The main purpose of this paper is prediction of corporate financial bankruptcy using Artificial Neural Networks 1380-1389. The mean values of key ratios reported in past bankruptcy studies were selected for neural network inputs (Working capital to total assets, Net income to total assets, Total debt to total assets, Curent assets to current liabilities, Quick assets to current liabilities). The neural network used in this research is Multilayer Perceptron (MLP) that trained with backpropagation algorithm, and contained three-layer feedforward neural network with 5,18,2 number of neurons in input, hidden and output layer respectively. The samples of this research consist of bankrupt and non-bankrupt groups.
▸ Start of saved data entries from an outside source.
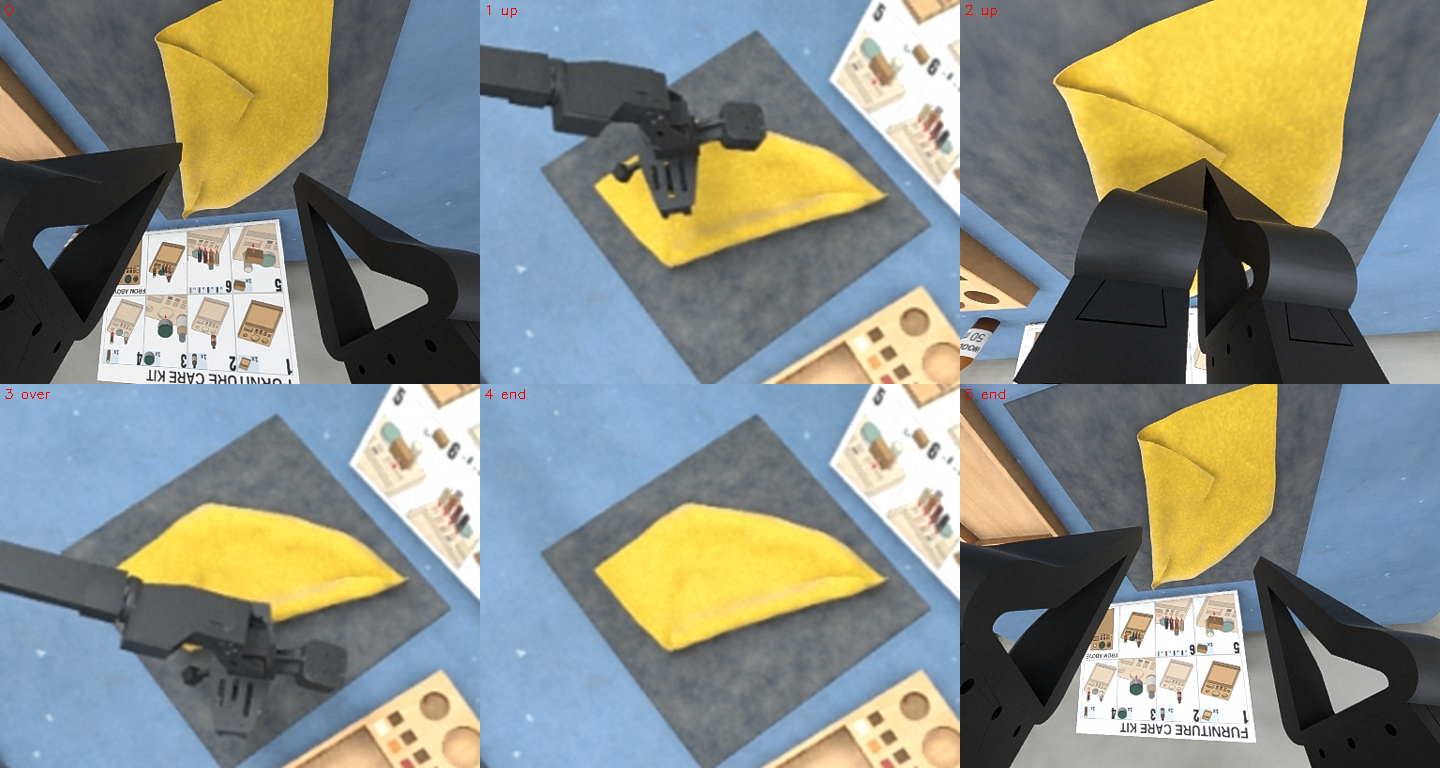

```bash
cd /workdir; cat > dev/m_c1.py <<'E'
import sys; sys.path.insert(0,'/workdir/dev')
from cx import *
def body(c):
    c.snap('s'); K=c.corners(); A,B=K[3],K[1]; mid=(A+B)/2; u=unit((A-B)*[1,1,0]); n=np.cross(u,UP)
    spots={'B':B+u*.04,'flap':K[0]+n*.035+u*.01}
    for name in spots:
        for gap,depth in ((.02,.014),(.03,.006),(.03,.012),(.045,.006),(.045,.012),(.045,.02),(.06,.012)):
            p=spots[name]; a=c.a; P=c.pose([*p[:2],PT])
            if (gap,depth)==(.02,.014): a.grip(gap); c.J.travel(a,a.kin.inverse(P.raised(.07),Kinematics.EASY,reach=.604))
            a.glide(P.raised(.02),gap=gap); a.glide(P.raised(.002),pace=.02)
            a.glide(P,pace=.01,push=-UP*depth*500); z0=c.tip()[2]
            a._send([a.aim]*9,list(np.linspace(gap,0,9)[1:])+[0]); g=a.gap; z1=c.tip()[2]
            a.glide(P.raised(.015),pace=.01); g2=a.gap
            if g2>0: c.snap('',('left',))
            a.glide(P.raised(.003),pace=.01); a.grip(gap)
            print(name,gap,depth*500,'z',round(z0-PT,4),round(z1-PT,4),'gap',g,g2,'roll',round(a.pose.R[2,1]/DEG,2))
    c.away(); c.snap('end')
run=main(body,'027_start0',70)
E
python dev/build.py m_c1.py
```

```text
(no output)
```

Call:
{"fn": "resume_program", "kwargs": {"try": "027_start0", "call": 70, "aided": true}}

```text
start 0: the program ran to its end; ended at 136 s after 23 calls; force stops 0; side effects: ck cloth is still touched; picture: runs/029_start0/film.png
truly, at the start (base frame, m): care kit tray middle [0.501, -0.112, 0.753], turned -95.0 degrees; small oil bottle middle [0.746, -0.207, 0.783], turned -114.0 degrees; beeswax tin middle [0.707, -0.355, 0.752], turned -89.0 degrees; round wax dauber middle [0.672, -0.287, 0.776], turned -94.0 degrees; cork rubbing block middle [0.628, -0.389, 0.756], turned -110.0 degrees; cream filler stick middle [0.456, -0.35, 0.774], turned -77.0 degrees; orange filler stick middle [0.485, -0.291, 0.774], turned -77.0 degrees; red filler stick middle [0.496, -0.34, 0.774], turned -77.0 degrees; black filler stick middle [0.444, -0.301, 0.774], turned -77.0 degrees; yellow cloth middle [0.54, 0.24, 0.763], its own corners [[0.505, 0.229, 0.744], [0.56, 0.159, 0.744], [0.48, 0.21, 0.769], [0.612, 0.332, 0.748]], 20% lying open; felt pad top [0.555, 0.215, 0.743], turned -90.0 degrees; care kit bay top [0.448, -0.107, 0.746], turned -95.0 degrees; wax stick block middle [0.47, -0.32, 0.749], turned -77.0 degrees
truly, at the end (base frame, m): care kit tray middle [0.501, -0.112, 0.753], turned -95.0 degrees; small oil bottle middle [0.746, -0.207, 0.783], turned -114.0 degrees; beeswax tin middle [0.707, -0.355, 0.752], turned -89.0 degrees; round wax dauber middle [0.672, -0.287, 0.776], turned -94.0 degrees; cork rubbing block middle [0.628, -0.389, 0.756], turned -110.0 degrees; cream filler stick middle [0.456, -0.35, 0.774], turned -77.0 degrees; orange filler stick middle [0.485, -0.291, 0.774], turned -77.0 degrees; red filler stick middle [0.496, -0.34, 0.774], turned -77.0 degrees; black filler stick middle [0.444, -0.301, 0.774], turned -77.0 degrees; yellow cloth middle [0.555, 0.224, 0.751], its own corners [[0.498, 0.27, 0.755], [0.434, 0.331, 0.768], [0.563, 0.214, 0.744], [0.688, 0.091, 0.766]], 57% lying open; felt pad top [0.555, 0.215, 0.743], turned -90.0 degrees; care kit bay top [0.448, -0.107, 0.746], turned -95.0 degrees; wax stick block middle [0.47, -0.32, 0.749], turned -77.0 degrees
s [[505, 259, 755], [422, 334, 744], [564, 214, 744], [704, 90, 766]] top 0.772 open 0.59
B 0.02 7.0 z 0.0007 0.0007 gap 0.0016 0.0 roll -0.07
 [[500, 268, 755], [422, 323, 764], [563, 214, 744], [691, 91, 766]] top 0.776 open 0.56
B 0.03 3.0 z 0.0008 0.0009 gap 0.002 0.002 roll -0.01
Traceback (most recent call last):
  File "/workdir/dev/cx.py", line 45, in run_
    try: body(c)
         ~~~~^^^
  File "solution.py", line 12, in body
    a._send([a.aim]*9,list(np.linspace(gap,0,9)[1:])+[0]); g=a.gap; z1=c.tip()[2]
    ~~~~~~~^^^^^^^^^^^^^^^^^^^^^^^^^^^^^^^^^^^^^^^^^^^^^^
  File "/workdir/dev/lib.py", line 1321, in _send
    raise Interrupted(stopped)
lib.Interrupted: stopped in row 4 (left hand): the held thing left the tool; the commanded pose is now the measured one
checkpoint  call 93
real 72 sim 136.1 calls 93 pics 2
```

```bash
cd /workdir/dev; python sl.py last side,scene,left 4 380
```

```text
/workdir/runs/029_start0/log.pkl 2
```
Bankruptcy group was Manufacturing Corporations that were included Article 141 of Mercantile law within 1380-1389 and non-bankruptcy group selected by random sampling. The data is analysed using a more traditional method of bankruptcy prediction, multivariate discriminant analysis. A comparison of the predictive abilities of both the neural network and the discriminant analysis method is presented. Also, accuracy prediction of neural network is presented by ROC curve.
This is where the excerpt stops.